# Divergence in spherical polar coordinates

1. ### Idoubt

168
I took the divergence of the function 1/r2$\widehat{r}$ in spherical coordinate system and immediately got the answer as zero, but when I do it in cartesian coordiantes I get the answer as 5/r3.

for $\widehat{r}$ I used (xi+yj+zk)/(x2+y2+z2)1/2

what am i missing?

2. ### IttyBittyBit

159
What you're missing is the handling of the singularity at r=0.

3. ### I like Serena

6,183
Hi Idoubt!

If I take the cartesian derivative with respect to x I get:
$${\partial \over \partial x}{x \over (x^2+y^2+z^2)^{3/2}} = {-2 x^2+y^2+z^2 \over (x^2+y^2+z^2)^{5/2}}$$
Of course the derivatives wrt to y and z have to be added yet...

How did you get 5/r3?

4. ### Idoubt

168
sorry I made a silly error in my calculation

$\frac{\partial}{\partial x}$ x(x2+y2+z2)-$\frac{3}{2}$ =

(x2+y2+z2)-$\frac{3}{2}$ - 3x2(x2+y2+z2)-$\frac{5}{2}$

When i add y & z parts it cancels and becomes zero, so the div of $\frac{1}{r^2}$$\widehat{r}$ is zero.

The reason that confused me was Electric fields can have a non zero divergence. Is that because of the singularity at r=0?

5. ### I like Serena

6,183
Not every electric field is generated by exactly 1 symmetrical charge.
And in practice there is no singularity, since the charge would have to be a point charge for that.

Last edited: Aug 19, 2011
6. ### Idoubt

168
Isn't the field due to just one charged assumed to be a field created by a point charge? ( I mean it makes no difference if we make that assumption right? )

But, how can an electric field have a non zero divergence then?

7. ### I like Serena

6,183
Yes. It would only make a difference when you get very close to where the point charge is supposed to be.

Take for instance 2 point charges and you'll have non-zero divergence.

8. ### Idoubt

168
But when we take two charges we no longer have the $\frac{1}{r^2}$ function ( unless we approximate at large distances)

It is my understanding that even the electric field of a point charge has non zero divergence is it not so?

9. ### I like Serena

6,183
Right on both counts. :)

My point about point charge is unrelated to divergence.
Only that a real electric field has no singularity.

10. ### Idoubt

168
my question is , how can a field which is scalar multiple of the function $\frac{1}{r^2}$$\hat{r}$ have a divergence when i just proved that the divergence of this function is zero?

11. ### vanhees71

4,502
The divergence is not 0, it's $4 \pi \delta^{(3)}(\vec{x})$. It's not too tricky to prove with help of Green's first integral theorem applied to the whole space with a little sphere around the origin taken out and then taking its radius to 0.

12. ### Idoubt

168
This by definition is a singularity isn't it?

13. ### Galron

45
In physics it's often modelled thusly AAMOI:

I know not relevant but...

14. ### Idoubt

168

greek to me :)

15. ### Galron

45
meh a and b are just constants and in this case F(X) is obviously the Function of X.

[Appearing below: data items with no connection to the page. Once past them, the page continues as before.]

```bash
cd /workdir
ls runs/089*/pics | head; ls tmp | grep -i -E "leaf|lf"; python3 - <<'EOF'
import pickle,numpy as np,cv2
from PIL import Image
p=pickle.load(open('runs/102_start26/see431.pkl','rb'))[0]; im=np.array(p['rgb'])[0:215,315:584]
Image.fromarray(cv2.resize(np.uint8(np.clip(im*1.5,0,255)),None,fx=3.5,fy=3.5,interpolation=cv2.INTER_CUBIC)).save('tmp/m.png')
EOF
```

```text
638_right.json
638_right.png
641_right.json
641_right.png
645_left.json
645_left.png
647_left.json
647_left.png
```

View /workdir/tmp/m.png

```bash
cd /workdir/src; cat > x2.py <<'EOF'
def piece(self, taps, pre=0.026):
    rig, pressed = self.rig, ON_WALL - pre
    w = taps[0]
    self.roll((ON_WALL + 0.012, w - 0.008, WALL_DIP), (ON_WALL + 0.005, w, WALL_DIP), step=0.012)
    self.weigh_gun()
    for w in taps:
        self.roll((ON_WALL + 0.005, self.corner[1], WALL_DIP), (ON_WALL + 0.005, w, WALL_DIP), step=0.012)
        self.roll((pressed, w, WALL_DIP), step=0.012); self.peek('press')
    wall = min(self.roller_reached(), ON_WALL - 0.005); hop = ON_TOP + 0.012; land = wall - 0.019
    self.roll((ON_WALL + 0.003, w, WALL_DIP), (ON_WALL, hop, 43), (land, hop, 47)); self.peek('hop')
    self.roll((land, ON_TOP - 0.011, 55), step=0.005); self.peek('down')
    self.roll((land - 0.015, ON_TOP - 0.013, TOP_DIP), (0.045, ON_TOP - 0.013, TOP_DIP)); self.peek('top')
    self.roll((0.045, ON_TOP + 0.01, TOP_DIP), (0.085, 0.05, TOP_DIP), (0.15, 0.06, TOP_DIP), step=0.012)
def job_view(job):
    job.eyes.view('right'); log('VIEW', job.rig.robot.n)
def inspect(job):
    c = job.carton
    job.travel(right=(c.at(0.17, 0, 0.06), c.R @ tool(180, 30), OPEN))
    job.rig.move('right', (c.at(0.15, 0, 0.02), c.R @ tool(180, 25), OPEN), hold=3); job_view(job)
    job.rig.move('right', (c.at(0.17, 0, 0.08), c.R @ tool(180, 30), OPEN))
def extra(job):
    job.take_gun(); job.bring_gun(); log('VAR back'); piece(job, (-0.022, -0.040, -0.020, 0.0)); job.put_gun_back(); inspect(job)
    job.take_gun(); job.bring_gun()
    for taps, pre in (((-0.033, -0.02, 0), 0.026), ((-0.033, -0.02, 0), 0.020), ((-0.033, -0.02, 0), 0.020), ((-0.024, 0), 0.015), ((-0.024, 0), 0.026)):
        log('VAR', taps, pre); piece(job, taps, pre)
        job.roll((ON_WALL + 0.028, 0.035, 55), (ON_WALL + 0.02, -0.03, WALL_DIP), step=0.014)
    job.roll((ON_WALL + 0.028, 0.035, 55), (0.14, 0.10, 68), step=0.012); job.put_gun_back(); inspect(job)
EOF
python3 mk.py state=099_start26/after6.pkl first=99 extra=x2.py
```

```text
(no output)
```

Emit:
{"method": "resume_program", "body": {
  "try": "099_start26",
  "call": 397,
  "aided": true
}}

The Greek symbol that looks like an O with a hat means Tensor.

E(X) I would assume means the Energy of the system in question in terms of the vector.

16. ### Idoubt

168
greek with a few constants and a function of x now =)

17. ### Galron

45
If you've done matrices you'll know a tensor is expressed as a matrix of a matrix.

A vector in this case is simply a matrix with a scalar.

http://en.wikipedia.org/wiki/Vector_space

So to steal more wiki imagery a tensor is:

18. ### Idoubt

168
hmm ok ok so thats a little advanced for me, but my question was about the divergence of the $\frac{1}{r^2}$$\hat{r}$ function. In simpler terms can you tell me the reason for non-zero divergence in the electric field of a point charge?

19. ### vanhees71

4,502
No, it's a distribution, the socalled Dirac $\delta$ distribution. It's a very useful concepts. It's even so useful that the mathematicians built a whole new subfield of mathematics to define this concept rigorously, functional analysis!

20. ### I like Serena

6,183
I suspect you're referring to Maxwell's law that says:
$$\textrm{div }\vec E = \frac {\rho} {\epsilon_0}$$

The divergence of a spherically symmetric charge is zero everywhere except at the place where the charge actually is.
A point charge is a special case, since the charge density would be infinite (actually a Dirac delta-function).
In practice the charge would take in a certain volume.
The divergence of the electric field is not zero at the place where the charge density is not zero.